I was given this puzzle:
At the end of the seminar, the lecturer waited outside to greet the attendees. The first three seen leaving were all women. The lecturer noted " assuming the attendees are leaving in random order, the probability of that is precisely 1/3." Show the lecturer is lying (or badly mistaken).
I've puzzled it out to proving that there is no ratio of $\binom{a}{3}/\binom{a+b}{3}$ that is 1/3, where $ a,b \in\mathbb{N}$ and $a\ge3$ and $b\ge0$, $a$ being the number of women and $b$ the number of men.
I'm stuck at this point (but empirically pretty convinced).
Any help/pointers appreciated.
Rasher
PS- as an amusing aside, the first 12 values in the sequence of values for $\binom{3+b}{3}$ are the total number of gifts received for each day of the "12 days of Christmas" song.
I've narrowed it down to proving that in the sequence generated by $n^3+3 n^2+2 n$ with $n \in\mathbb{N}$ and $n\ge1$ it is impossible for $3(n^3+3 n^2+2 n)$ to exist in the form of $n^3+3 n^2+2 n$ . Still stymied at this point.
I found today a (somewhat) similar question at MathOverflow. Since my question seems to boil down to showing the Diophantine $6 a - 9 a^2 + 3 a^3 - 2 b + 3 b^2 - b^3=0$ has no solutions for $(a,b) \in\mathbb{N}$ and $(a,b)>= 3$ would it be appropriate to close this here and ask for help at MathOverflow to determine if this can be proved?
An update: I asked a post-doc here at Stanford if he'd have a look (he's done some heavy lifting in the area of bounds on ways $t$ can be represented as a binomial coefficient). To paraphrase his response "That's hard...probably beyond proof in the general case". Since I've tested for explicit solutions to beyond 100M, I'm settling with the lecturer is lying/mistaken at least in spirit unless one admits lecture halls the size of a state.

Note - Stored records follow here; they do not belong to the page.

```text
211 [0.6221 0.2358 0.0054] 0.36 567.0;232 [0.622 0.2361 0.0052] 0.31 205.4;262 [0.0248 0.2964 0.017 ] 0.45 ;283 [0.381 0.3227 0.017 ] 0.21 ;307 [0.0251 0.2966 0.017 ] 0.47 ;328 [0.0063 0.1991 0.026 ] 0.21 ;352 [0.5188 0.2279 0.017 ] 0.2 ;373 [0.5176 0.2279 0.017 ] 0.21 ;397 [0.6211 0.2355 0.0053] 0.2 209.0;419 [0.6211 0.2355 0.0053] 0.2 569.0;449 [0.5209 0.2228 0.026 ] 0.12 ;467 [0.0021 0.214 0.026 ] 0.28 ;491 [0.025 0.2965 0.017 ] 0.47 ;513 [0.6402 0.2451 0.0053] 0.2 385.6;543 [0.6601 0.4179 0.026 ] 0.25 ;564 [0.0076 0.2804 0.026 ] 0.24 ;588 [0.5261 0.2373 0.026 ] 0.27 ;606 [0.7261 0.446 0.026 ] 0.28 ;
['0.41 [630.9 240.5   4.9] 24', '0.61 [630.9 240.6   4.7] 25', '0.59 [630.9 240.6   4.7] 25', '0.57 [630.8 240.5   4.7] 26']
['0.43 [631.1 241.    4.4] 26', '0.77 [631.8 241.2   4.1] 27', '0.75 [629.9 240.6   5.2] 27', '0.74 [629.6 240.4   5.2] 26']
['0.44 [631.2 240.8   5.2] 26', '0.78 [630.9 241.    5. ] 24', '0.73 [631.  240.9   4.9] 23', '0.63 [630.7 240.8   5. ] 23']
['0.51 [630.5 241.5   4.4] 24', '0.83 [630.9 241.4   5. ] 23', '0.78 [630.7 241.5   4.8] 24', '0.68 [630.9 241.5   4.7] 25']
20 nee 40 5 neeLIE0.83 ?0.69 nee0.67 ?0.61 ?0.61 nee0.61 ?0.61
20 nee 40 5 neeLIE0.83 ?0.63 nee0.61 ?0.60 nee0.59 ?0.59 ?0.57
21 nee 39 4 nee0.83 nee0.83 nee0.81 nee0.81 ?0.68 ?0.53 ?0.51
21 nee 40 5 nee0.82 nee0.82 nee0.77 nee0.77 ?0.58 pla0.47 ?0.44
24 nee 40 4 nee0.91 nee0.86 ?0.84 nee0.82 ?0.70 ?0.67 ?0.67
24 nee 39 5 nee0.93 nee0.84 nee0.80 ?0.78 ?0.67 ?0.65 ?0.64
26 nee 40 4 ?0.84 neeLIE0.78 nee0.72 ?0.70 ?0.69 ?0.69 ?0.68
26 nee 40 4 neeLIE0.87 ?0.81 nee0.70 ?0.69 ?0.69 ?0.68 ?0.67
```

Your ratio is $\frac{a! (a+b-3)! 3!}{(a-3)!3!(a+b)!} = \frac{(a+b-3)!}{(a-3)!(a+b)!} = 1/\binom{a+b-3}{a+b},$ so you are trying to prove that $\binom{a+b}{a+b-3}$ is never equal to $3.$ If you look at Pascal's triangle, you will see that the third column is increasing, so you need only check it for a couple of initial values.